Was sind deine fußballerischen Stärken und Schwächen?

Pia: Ich bin kein Sprintwunder, das heißt, die Schnelligkeit fehlt mir ein wenig. Meine Stärken sind meine Technik und mein gutes Auge. Ich habe eine gute Übersicht und kann das Spiel lesen; ich bin torgefährlich und gebe oft die Vorlage zum Tor.

Interessierst du dich privat eher für Männer- oder für Frauenfußball?

Pia: Ich habe die Frauen-WM interessiert verfolgt. Die WM hat gezeigt, dass der Frauenfußball einen großen Fortschritt in den Bereichen Athletik, Taktik und Technik gemacht hat. Am Wochenende gucke ich regelmäßig die Sportschau. Meine Lieblingsklub ist der 1. FC Köln, schon von klein auf. Ich gucke außerdem die Spiele meines Freundes, der in Merten spielt. Wenn ich frei habe und irgendwo ein gutes Spiel ist, sehe ich mir das gerne an. Manchmal schaue ich auch die Spiele meiner alten Mannschaft in Leverkusen, einfach, um alle mal wiederzusehen. Ich bin also ziemlich am Fußballgucken interessiert, egal ob Männer- oder Frauenfußball.

Hast du ein Vorbild?

Pia: Ein Vorbild für mich ist die Ski-Rennfahrerin Maria Riesch, die ebenfalls schwere Verletzungen hatte, trotzdem nicht aufgegeben hat und wieder nach ganz oben gekommen ist. Aber auch die Nationalspielerin Kim Kulig finde ich klasse. Sie spielt auf meiner Position, der 6, und wirkt immer total souverän. Das imponiert mir. Außerdem habe ich schon selbst gegen Kim gespielt.

Frauen verdienen längst nicht so viel wie die Männer in der ersten oder zweiten Bundesliga. Trotzdem träumst du vom Profi-Fußball.

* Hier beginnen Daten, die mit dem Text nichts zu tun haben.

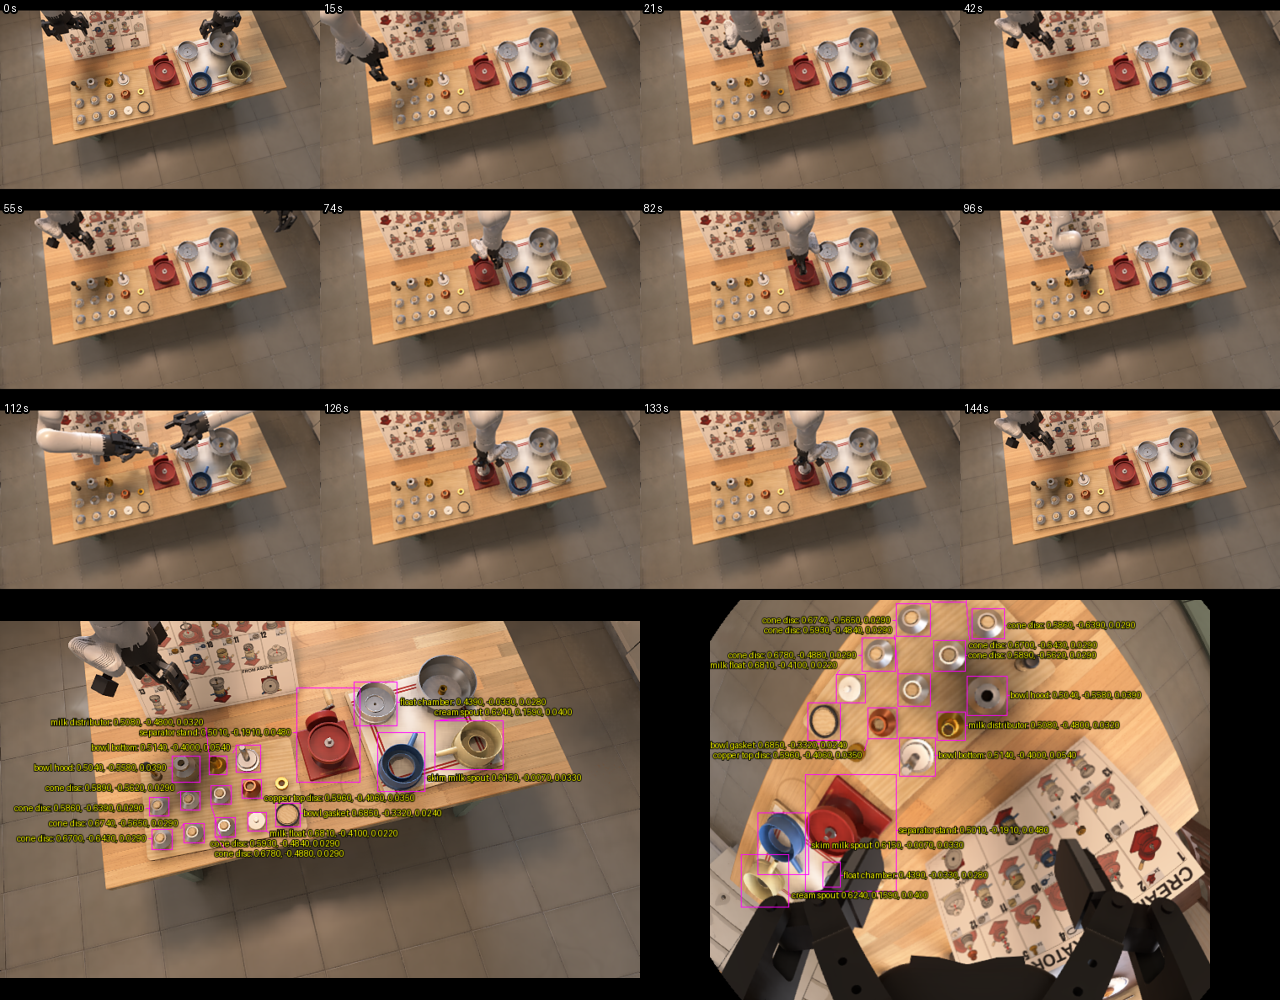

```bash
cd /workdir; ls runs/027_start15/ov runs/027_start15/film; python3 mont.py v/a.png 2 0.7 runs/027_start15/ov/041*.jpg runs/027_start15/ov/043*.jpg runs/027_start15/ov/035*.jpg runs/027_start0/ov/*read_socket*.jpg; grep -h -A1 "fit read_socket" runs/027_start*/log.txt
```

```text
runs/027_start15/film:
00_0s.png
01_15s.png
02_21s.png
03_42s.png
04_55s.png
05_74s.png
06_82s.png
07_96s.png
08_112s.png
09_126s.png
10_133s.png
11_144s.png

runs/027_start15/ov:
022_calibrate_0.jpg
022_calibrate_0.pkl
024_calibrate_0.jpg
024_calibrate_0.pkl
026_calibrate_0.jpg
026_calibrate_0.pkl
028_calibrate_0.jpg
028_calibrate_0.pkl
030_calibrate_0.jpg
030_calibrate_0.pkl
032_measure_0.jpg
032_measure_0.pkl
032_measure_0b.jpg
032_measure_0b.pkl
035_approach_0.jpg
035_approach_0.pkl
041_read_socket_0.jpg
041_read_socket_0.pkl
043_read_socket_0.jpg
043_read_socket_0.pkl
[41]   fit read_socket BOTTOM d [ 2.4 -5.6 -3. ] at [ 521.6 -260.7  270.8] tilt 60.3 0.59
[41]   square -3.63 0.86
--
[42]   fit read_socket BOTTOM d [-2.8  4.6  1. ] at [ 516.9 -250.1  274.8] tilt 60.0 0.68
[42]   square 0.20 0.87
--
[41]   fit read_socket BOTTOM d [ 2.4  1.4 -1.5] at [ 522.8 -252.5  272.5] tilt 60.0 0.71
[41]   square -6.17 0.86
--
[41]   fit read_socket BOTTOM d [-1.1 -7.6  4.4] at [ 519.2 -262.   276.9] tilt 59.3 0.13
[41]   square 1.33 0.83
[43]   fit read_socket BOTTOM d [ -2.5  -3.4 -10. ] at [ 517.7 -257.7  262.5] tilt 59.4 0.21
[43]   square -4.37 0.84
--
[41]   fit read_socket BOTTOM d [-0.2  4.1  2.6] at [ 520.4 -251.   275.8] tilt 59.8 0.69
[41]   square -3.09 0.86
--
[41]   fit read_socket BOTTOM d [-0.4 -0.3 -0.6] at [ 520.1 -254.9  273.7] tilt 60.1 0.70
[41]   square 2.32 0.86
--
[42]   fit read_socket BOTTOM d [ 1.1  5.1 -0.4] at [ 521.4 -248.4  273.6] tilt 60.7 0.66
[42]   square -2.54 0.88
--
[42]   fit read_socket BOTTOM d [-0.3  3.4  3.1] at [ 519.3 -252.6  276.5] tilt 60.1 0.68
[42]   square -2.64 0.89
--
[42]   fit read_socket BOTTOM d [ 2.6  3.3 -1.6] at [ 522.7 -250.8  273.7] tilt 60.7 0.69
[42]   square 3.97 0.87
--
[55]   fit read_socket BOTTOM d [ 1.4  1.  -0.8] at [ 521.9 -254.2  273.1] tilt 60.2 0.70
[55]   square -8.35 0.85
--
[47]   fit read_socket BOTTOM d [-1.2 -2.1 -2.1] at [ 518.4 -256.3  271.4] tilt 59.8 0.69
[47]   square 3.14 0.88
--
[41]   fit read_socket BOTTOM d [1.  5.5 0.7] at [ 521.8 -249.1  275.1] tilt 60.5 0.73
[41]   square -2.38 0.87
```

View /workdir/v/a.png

Pia: Auf jeden Fall. Aber ich bin realistisch. Wenn man als Fußballerin richtig gut verdienen könnte, wäre der Sport ganz klar mein Favorit. Aber das ist leider noch nicht so, und deshalb sollte man sich immer ein zweites Standbein schaffen – also Schule, Ausbildung und Beruf nicht vernachlässigen. Mein Berufswunsch ist Kauffrau für Versicherung und Finanzen. Vor Kurzem habe ich ein Praktikum in der Kreissparkasse gemacht, die Sponsor des 1. FC Köln ist. Eine Anstellung dort würde es mir ermöglichen würde, meine Arbeitszeiten mit den Trainingszeiten zu vereinbaren. Ganz schlimm wäre es für mich, wenn ich aus beruflichen Gründen mit dem Hochleistungsfußball aufhören müsste.

Wie groß ist der Leistungsdruck für dich und wie wirst du damit fertig?

Pia:Leistungsdruck gibt es auf professioneller Ebene immer. Die Leistungsdichte ist enorm, jede Position im Team ist dreifach besetzt. Um überhaupt spielen zu dürfen, musst du schon herausragen – und das ist nicht ganz einfach, denn in unserer Liga sind eben sehr viele Mädels sehr gut. Da wächst dann natürlich auch der Konkurrenzkampf. Und ich mache mir auch selber viel Druck, weil ich eben immer meine optimale Leistung abrufen will. Die Anspannung und die Aufregung sind sowieso vor jedem Spiel da. Aber nach dem Anpfiff und einer guten Aktion habe ich nur noch Spaß, und alles ist vergessen.

Wie vereinbarst du die Schule mit dem Training?

Pia: Bei vier- bis fünf malTraining pro Woche und Punktspielen am Wochenende ist das nicht leicht. Aber ich versuche, Schule, Freunde, Freund und Training irgendwie unter einen Hut zu bekommen. Hausaufgaben mache ich oft schon in den Freistunden oder eben in der Stunde, die ich zu Hause vor dem Training noch habe. In anderthalb Jahren will ich mein Abi machen, und bis jetzt funktioniert zum Glück alles ganz gut.